Sonia Hernandez, a liberal arts professor who teaches about Latin American history, shared a past example that highlighted the pitfalls of the new policies.
“I had a student once who took issue with my discussion of the importance of military history. He was against war and felt strongly about war’s damaging effects on society, yet it was full academic freedom—not cherry-picking of topics, not advocacy, not ideology—that allowed me to share research on the intersections of war and identity with my class,” Hernandez said.
Two faculty members—finance professor Adam Kolasinski and biomedical engineering professor John Criscione—spoke in favor of the policy changes.
“I don’t think somebody should be able to say that Germans born two generations after the Holocaust somehow bear guilt for the Holocaust, because that’s really what’s being prohibited here,” Kolasinski said. “My colleagues seem to think that the policy says something it doesn’t.” Kolasinski also suggested the board change the language back from “advocate” to “teach.”
AAUP president Todd Wolfson urged the board to reject the proposed policy changes in a statement Tuesday.
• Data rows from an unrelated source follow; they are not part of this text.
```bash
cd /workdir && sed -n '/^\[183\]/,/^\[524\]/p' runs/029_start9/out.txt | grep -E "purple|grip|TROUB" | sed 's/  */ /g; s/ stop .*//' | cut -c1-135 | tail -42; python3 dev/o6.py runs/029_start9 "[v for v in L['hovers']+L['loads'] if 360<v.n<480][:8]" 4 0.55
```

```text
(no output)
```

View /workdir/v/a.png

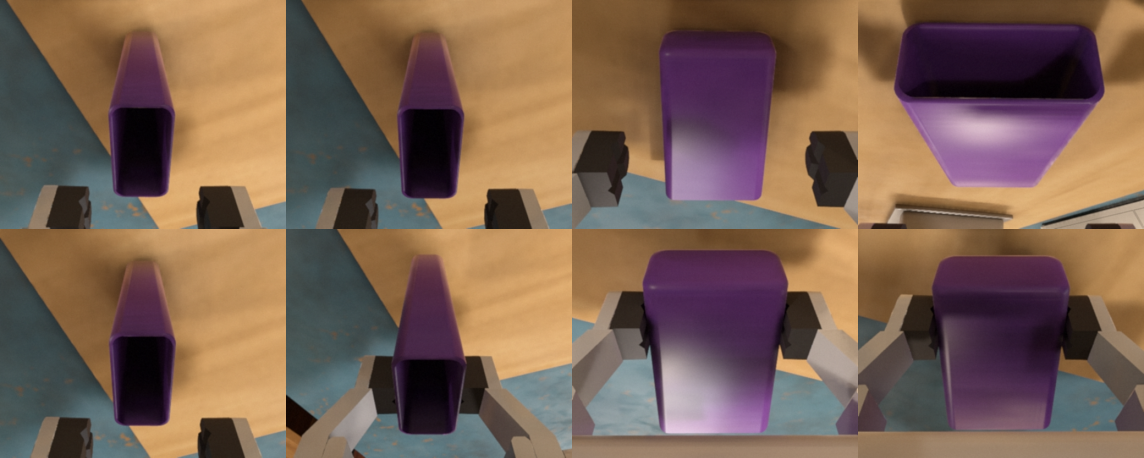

So did Brian Evans, president of the Texas Conference of the AAUP, which includes faculty at Texas A&M campuses.
“By considering these policy changes, the Texas A&M University System Board of Regents is telling faculty, ‘Shut up and teach—and we’ll tell you what to teach,’” Evans said in the statement. “This language and the censorship it imposes will cause irreparable harm to the reputation of the university, and impede faculty and students from their main mission on campus: to teach, learn, think critically, and create and share new knowledge.”
In a Monday statement, FIRE officials wrote, “Hiring professors with PhDs is meaningless if administrators are the ones deciding what gets taught … Faculty would need permission to teach students about not just modern controversies, but also civil rights, the Civil War, or even ancient Greek comedies. This is not just bad policy. It invites unlawful censorship, chills academic freedom, and undermines the core purpose of a university. Faculty will start asking not ‘Is this accurate?’ but ‘Will this get me in trouble?’ That’s not education, it’s risk management.”
AI-Driven Course Review
Also on Thursday, the board discussed a detailed, systemwide review of all courses using an artificial intelligence–driven process. The system has already piloted the review process at its Tarleton State University campus, where most of the courses that were flagged are housed in the College of Education, which includes the sociology and psychology departments, the Nov. 10 email from a faculty leader stated. Board members said they intend to complete the course review regularly, as often as once per semester.
“The Texas A&M system is stepping up first, setting the model that others will follow,” Regent Sam Torn said about the course review at Thursday’s meeting.
The system will also use EthicsPoint, an online system that will allow students to report inaccurate, misleading or inappropriate course content that diverges from the course descriptions. System staff will be alerted when a student submits an EthicsPoint complaint, and if the complaint is determined to be valid, it will be passed along to the relevant university.